En effet, l’eau ne vaut pas. Elle n’a pas de valeur, quoiqu’elle ait de l’utilité. Si nous avions tous et toujours une source à nos pieds, évidemment l’eau n’aurait aucune valeur, puisqu’elle ne pourrait donner lieu à aucun échange. Mais est-elle à un quart de lieue, il faut l’aller chercher, c’est un travail, et voilà l’origine de la valeur. Est-elle à une demi-lieue, c’est un travail double, et, partant, une valeur double, quoique l’utilité reste la même. L’eau est pour moi un don gratuit de la nature, à la condition de l’aller chercher. Si je le fais moi-même, je me rends un service moyennant une peine. Si j’en charge un autre, je lui donne une peine et lui dois un service. Ce sont deux peines, deux services à comparer, à débattre. Le don de la nature reste toujours gratuit. En vérité, il me semble que c’est dans le travail et non dans l’eau que réside la valeur, et qu’on fait une métonymie aussi bien quand on dit : L’eau vaut deux sous, que lorsqu’on dit : J’ai bu une bouteille.

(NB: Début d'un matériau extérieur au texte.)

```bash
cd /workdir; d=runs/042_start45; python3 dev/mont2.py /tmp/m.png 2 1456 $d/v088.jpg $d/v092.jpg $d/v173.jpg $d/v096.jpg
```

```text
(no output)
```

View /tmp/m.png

L’air est un don gratuit de la nature, il n’a pas de valeur. Les économistes disent : Il n’a pas de valeur d’échange, mais il a de la valeur d’usage. Quelle langue ! Eh ! Messieurs, avez-vous pris à tâche de dégoûter de la science ? Pourquoi ne pas dire tout simplement : Il n’a pas de valeur, mais il a de l’utilité ? Il a de l’utilité parce qu’il sert. Il n’a pas de valeur parce que la nature a fait tout et le travail rien. Si le travail n’y est pour rien, personne n’a à cet égard de service à rendre, à recevoir ou à rémunérer. Il n’y a ni peine à prendre, ni échange à faire ; il n’y a rien à comparer, il n’y a pas de valeur.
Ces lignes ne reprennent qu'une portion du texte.